We are informed in the Chronicle Review that
We have entered an age of willful ignorance
To see how we treat the concept of truth these days, one might think we just don’t care anymore. Politicians pronounce that global warming is a hoax. An alarming number of middle-class parents have stopped giving their children routine vaccinations, on the basis of discredited research. Meanwhile many commentators in the media — and even some in our universities — have all but abandoned their responsibility to set the record straight. (It doesn’t help when scientists occasionally have to retract their own work.)

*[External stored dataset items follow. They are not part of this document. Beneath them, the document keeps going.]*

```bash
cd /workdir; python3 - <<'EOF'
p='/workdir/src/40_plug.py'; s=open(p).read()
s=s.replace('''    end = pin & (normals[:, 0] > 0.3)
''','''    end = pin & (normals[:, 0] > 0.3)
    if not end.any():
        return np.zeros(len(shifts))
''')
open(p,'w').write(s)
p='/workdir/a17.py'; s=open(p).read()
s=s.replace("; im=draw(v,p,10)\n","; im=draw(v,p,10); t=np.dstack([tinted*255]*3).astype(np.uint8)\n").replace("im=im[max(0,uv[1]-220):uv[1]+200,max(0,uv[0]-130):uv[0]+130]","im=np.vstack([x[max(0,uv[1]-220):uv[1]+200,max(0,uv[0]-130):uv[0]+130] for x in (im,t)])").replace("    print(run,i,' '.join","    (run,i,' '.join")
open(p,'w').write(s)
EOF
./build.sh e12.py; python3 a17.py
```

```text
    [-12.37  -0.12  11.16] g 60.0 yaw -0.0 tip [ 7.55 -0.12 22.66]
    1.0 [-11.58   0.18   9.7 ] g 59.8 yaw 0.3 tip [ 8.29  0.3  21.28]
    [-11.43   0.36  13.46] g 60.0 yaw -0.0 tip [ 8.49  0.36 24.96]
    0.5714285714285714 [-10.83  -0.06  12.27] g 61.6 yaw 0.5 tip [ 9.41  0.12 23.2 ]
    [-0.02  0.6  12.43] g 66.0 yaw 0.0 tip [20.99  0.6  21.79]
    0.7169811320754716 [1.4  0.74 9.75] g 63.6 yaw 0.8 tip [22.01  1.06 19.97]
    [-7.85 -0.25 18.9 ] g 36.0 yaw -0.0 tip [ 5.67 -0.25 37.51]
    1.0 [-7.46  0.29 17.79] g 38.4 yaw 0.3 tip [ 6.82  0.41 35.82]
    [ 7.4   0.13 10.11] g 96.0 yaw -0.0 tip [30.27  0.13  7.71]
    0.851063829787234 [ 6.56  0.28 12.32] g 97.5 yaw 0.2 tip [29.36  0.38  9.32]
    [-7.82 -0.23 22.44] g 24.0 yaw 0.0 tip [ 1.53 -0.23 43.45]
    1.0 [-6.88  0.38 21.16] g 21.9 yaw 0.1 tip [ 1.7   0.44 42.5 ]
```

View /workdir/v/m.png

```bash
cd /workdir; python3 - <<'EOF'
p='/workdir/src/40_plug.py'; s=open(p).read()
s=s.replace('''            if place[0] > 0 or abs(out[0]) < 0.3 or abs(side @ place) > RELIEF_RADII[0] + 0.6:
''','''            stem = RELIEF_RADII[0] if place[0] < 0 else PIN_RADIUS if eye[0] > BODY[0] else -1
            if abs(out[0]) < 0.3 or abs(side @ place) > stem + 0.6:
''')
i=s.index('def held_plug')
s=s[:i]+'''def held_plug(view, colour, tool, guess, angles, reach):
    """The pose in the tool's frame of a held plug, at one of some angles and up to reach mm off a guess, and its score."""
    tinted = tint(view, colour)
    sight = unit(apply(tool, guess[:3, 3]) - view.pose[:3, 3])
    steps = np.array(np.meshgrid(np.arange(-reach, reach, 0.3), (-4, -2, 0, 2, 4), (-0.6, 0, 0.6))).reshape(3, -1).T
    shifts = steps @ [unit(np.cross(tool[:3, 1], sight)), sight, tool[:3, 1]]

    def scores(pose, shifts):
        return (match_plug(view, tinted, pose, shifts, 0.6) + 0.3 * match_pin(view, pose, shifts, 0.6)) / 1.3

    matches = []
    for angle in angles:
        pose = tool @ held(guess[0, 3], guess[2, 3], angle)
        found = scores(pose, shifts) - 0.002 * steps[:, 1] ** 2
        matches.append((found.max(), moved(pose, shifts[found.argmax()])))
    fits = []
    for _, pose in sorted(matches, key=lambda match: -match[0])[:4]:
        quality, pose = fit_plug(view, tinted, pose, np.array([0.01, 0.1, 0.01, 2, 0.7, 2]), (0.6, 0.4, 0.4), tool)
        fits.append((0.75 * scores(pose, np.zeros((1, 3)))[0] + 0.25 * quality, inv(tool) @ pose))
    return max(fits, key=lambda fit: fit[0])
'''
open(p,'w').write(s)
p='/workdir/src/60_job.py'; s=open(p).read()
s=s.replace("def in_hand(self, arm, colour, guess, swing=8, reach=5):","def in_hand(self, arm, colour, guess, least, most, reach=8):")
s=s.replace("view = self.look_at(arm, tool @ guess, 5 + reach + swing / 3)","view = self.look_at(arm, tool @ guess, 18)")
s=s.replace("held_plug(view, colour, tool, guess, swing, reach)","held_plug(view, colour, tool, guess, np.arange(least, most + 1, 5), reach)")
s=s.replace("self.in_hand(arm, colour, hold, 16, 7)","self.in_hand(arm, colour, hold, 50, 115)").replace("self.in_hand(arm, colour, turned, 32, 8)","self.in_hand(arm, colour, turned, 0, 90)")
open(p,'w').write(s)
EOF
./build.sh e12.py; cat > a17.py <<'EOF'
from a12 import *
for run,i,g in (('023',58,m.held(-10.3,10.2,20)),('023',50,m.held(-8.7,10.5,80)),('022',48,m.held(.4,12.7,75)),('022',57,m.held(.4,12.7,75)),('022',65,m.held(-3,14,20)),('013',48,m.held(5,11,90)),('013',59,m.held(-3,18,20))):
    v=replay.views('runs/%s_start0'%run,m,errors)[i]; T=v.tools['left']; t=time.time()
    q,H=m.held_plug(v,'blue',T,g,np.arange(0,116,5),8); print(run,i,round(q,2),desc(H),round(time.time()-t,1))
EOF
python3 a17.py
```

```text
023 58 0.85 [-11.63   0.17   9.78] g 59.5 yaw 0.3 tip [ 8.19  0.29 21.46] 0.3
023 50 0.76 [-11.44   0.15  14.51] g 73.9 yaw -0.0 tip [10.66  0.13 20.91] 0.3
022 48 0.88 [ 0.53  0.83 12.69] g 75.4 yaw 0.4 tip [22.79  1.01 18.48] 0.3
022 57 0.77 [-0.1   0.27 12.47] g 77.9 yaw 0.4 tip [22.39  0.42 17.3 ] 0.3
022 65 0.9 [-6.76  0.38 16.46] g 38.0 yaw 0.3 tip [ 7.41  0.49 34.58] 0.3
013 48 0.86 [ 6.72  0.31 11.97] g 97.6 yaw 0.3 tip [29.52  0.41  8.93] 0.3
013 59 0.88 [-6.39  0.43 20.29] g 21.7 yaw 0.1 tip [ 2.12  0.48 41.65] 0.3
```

No indeed, it doesn’t help.
The mounting scandals in science make it difficult to regard many disciplines as sources of legitimate information, as opposed to propaganda centres for disseminating claims that reward their proponents but no one else. See “If peer review is working, why all the retractions?”
Anyone who has been paying attention to the fault lines of academic debate for the past 20 years already knows that the “science wars” were fought by natural scientists (and their defenders in the philosophy of science) on the one side and literary critics and cultural-studies folks on the other. The latter argued that even in the natural realm, truth is relative, and there is no such thing as objectivity. The skirmishes blew up in the well-known “Sokal affair” in 1996, in which a prominent physicist created a scientifically absurd postmodernist paper and was able to get it published in a leading cultural-studies journal. The ridicule that followed may have seemed to settle the matter once and for all.
But then a funny thing happened: While many natural scientists declared the battle won and headed back to their labs, some left-wing postmodernist criticisms of truth began to be picked up by right-wing ideologues who were looking for respectable cover for their denial of climate change, evolution, and other scientifically accepted conclusions. Alan Sokal said he had hoped to shake up academic progressives, but suddenly one found hard-right conservatives sounding like Continental intellectuals. And that caused discombobulation on the left.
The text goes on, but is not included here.